Agli ex re di Casa Savoia, alle loro consorti e ai loro discendenti maschi
sono vietati l'ingresso e il soggiorno nel territorio nazionale.]
I beni esistenti nel territorio nazionale, degli ex re di Casa Savoia,
delle loro consorti e dei loro discendenti maschi, sono avocati allo Stato.
I trasferimenti e le costituzioni di diritti reali sui beni stessi, che
siano avvenuti dopo il 2 giugno 1946, sono nulli.
In seguito alla l. cost. 1/2002 i primi due commi di
questo articolo hanno cessato di avere effetto. I membri e i discendenti
di casa Savoia tornano quindi a godere pienamente dei diritti civili.
XIV
I titoli nobiliari non sono riconosciuti.
I predicati di quelli esistenti prima del 28 ottobre 1922 valgono come
parte del nome.
L'Ordine mauriziano è conservato come ente ospedaliero e funziona
nei modi stabiliti dalla legge.
La legge regola la soppressione della Consulta araldica.
XV
Con l'entrata in vigore della Costituzione si ha per convertito
in legge il decreto legislativo luogotenenziale 25 giugno 1944, n. 151,
sull'ordinamento provvisorio dello Stato.
XVI
Entro un anno dall'entrata in vigore della Costituzione si
procede alla revisione e al coordinamento con essa delle precedenti leggi
costituzionali che non siano finora esplicitamente o implicitamente abrogate.
XVII
L'Assemblea Costituente sarà convocata dal suo Presidente
per deliberare, entro il 31 gennaio 1948, sulla legge per la elezione
del Senato della Repubblica, sugli statuti regionali speciali e sulle
leggi per la stampa.
Fino al giorno delle elezioni delle nuove Camere, l'Assemblea Costituente
può essere convocata, quando vi sia necessità di deliberare
nelle materie attribuite alla sua competenza dagli artt. 2, comma primo
e secondo, e 3, comma primo e secondo, del decreto legislativo 16 marzo
1946, n. 98.
In tale periodo le Commissioni permanenti restano in funzione. Quelle
legislative rinviano al Governo i disegni di legge, ad esse trasmessi,
con eventuali osservazioni e proposte di emendamenti.
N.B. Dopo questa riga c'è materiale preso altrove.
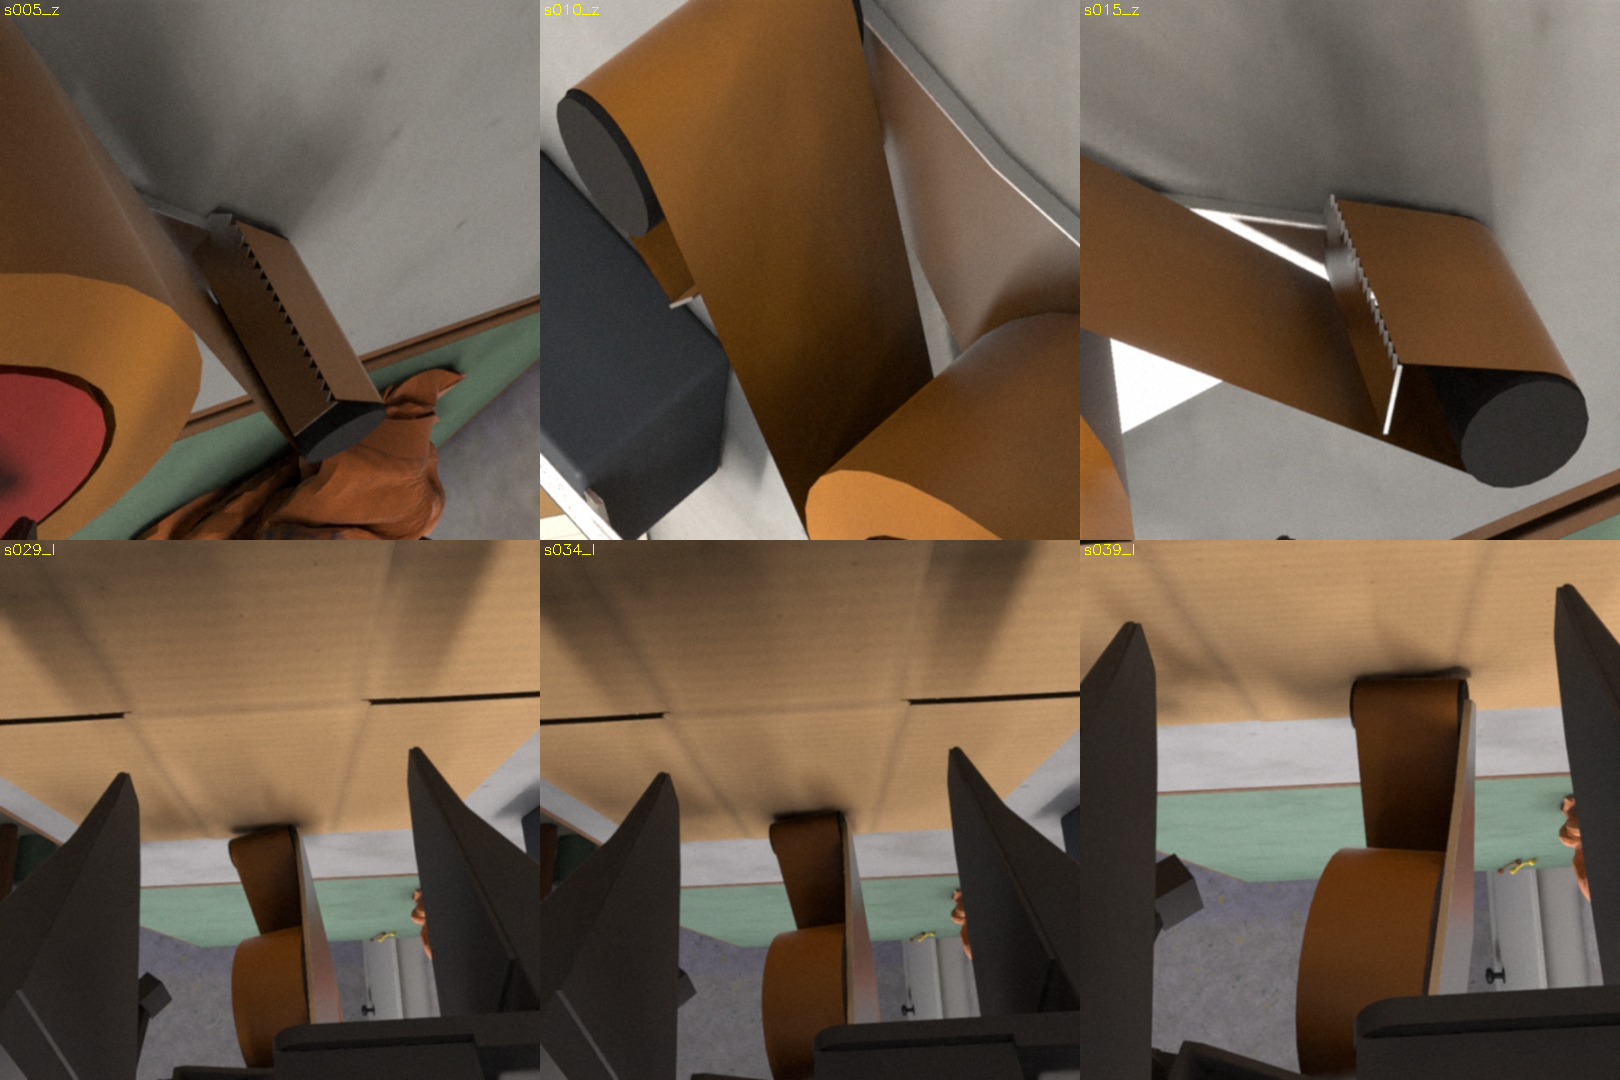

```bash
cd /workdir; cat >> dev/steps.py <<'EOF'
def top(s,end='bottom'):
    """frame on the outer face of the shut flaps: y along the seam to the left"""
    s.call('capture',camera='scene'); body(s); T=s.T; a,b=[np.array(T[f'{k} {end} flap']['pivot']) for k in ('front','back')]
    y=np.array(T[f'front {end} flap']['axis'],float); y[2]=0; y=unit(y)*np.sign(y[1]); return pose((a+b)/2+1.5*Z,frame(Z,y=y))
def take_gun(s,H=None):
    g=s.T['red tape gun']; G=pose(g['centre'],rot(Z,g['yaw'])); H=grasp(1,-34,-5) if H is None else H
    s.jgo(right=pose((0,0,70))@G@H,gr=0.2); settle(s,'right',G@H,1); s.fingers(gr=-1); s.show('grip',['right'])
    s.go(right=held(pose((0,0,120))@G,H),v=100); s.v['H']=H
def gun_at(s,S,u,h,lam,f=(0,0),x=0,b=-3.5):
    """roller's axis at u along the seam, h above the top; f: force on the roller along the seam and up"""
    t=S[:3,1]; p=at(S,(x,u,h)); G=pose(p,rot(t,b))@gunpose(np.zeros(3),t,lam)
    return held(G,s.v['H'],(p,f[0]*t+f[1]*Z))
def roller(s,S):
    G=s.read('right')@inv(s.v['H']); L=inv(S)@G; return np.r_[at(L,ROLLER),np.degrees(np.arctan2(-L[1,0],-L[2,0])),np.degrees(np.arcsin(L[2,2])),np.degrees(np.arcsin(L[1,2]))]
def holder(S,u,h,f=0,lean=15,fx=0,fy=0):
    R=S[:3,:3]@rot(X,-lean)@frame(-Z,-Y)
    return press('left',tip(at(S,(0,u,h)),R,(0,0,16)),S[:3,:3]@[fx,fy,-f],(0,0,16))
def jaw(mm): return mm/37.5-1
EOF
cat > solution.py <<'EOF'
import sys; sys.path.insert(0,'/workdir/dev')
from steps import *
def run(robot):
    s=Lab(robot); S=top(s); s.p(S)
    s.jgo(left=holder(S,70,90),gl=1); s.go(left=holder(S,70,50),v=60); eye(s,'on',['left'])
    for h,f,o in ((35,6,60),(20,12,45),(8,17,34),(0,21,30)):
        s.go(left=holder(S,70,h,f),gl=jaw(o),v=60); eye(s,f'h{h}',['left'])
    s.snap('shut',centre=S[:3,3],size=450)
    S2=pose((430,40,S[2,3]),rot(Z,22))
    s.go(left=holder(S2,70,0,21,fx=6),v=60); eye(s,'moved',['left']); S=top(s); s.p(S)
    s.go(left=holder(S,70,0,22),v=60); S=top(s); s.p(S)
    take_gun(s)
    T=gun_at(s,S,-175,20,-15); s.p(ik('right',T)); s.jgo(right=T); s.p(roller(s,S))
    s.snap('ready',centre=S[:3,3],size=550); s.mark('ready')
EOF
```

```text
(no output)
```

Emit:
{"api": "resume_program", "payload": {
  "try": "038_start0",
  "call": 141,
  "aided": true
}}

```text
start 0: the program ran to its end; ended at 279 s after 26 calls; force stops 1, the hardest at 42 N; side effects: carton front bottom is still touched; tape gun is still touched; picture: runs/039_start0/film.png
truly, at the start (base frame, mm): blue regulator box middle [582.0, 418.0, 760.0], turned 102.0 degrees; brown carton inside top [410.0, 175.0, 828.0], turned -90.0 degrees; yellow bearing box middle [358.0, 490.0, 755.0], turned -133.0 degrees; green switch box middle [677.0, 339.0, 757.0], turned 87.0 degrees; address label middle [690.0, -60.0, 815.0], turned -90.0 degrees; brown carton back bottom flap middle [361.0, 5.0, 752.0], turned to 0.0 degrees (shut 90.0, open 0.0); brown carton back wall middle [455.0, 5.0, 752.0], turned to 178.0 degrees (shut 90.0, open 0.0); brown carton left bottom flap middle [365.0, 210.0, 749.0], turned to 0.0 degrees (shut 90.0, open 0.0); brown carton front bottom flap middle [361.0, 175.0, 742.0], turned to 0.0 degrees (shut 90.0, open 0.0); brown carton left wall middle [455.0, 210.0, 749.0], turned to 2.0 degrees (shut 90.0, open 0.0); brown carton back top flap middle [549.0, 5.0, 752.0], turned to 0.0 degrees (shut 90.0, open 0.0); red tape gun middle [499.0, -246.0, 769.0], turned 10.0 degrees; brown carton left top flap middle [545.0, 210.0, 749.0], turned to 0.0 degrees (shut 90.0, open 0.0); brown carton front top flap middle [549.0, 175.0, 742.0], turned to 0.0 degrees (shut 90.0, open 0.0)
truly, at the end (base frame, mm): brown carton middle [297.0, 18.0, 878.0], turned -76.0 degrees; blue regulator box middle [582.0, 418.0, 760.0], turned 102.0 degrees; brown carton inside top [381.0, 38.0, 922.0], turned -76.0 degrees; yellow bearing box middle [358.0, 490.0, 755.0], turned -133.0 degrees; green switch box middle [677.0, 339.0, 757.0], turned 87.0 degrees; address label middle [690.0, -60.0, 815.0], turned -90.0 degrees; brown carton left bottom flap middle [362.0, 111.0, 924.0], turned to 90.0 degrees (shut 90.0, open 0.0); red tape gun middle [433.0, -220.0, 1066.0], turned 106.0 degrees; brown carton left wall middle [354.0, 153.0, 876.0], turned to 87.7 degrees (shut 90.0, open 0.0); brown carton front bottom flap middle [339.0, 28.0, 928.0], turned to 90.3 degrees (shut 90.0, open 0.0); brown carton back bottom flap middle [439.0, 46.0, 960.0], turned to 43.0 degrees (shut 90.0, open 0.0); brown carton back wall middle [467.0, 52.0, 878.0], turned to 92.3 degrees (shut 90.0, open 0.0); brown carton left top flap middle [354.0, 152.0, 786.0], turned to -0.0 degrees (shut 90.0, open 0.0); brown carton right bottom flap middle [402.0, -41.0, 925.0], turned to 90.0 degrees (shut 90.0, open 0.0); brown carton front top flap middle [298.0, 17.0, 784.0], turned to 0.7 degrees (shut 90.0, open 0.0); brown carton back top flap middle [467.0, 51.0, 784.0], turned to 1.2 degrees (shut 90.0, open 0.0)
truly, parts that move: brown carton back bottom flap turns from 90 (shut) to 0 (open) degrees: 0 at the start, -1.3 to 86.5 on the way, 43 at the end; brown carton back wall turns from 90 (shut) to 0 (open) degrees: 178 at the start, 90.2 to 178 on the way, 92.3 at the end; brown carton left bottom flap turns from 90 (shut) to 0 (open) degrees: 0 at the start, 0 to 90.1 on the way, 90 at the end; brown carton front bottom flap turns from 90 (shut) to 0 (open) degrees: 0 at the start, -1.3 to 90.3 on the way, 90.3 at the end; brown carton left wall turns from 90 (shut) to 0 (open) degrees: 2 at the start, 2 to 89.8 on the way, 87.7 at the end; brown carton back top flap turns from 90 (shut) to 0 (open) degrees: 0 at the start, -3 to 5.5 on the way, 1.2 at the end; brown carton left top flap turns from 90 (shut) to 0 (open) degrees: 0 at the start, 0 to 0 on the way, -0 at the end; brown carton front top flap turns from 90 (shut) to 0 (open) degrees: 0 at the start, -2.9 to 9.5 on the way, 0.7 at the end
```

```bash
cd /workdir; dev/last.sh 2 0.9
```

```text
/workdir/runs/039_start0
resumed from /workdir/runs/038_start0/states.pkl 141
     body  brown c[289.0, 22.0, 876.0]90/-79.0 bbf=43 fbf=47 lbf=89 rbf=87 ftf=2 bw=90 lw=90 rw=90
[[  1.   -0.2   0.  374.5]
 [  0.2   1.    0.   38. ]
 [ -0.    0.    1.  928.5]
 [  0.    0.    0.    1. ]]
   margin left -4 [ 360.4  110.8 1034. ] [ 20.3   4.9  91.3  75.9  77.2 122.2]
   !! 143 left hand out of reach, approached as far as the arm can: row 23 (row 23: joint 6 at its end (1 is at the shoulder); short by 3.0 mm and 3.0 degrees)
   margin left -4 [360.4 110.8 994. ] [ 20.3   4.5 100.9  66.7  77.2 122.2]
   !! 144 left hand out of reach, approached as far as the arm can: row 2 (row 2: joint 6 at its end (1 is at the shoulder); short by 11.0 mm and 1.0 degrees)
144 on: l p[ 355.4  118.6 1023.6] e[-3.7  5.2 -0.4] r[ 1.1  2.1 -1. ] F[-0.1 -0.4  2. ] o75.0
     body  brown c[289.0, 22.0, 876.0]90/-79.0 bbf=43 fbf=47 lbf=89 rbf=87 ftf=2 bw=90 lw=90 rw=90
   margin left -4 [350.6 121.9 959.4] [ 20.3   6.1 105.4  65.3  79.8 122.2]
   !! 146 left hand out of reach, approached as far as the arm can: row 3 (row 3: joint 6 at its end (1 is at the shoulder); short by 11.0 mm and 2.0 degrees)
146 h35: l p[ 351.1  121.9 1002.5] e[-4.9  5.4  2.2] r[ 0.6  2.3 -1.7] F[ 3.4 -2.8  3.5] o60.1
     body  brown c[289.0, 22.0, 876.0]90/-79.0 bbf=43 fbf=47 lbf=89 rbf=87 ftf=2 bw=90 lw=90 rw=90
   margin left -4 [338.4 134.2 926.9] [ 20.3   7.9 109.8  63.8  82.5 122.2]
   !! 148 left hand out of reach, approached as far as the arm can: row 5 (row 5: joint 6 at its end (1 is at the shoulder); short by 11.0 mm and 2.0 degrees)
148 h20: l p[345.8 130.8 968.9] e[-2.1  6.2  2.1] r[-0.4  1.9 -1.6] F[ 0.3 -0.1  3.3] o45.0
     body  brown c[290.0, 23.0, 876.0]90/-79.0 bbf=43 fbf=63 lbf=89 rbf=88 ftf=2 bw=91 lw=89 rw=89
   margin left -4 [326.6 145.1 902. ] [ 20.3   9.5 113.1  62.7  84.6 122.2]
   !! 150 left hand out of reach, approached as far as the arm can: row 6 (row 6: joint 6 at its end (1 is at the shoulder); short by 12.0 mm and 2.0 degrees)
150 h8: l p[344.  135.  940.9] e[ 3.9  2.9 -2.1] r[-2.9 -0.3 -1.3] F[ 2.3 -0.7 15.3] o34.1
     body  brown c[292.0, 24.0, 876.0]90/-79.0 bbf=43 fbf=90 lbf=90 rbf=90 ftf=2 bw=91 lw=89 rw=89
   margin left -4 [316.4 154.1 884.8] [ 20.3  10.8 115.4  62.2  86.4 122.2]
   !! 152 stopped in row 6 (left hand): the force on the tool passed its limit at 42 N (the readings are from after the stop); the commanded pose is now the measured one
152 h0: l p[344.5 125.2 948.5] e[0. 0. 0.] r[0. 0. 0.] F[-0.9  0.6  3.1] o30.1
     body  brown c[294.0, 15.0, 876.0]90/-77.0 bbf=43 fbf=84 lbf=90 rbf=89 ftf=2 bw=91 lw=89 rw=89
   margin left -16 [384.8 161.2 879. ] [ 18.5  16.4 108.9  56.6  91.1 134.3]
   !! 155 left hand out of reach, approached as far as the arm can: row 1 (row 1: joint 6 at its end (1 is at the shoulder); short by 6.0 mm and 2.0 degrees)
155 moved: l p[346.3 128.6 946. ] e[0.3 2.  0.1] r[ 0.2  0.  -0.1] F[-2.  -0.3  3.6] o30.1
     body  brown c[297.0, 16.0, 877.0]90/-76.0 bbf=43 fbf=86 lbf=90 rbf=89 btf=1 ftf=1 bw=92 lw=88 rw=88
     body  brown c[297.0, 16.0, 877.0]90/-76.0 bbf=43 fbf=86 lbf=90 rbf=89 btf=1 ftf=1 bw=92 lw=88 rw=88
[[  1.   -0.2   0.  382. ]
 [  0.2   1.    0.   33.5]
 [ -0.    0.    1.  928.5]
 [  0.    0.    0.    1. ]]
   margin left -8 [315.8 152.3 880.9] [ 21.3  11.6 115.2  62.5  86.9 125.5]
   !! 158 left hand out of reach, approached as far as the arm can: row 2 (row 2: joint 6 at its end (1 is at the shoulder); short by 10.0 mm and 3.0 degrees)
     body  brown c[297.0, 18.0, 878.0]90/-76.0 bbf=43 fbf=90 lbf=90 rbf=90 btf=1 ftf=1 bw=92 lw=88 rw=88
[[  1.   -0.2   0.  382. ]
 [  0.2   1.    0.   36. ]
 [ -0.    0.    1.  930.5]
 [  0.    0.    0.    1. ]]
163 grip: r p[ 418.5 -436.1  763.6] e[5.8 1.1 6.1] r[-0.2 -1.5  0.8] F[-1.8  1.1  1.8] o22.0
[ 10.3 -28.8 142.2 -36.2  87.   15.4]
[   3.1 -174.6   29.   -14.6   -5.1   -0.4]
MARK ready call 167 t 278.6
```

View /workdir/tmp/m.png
I deputati possono presentare al governo interrogativi con richiesta di
risposta scritta.
L'Assemblea Costituente, agli effetti di cui al secondo comma del presente
articolo, è convocata dal suo Presidente su richiesta motivata
del Governo o di almeno duecento deputati.
XVIII
La presente Costituzione è promulgata dal Capo provvisorio
dello Stato entro cinque giorni dalla sua approvazione da parte dell'Assemblea
Costituente, ed entra in vigore il 1° gennaio 1948.
Il testo della Costituzione è depositato nella sala comunale di
ciascun Comune della Repubblica per rimanervi esposto, durante tutto l'anno
1948, affinché ogni cittadino possa prenderne cognizione.
La Costituzione, munita del sigillo dello Stato, sarà inserita
nella Raccolta ufficiale delle leggi e dei decreti della Repubblica.
La Costituzione dovrà essere fedelmente osservata come Legge fondamentale
della Repubblica da tutti i cittadini e dagli organi dello Stato.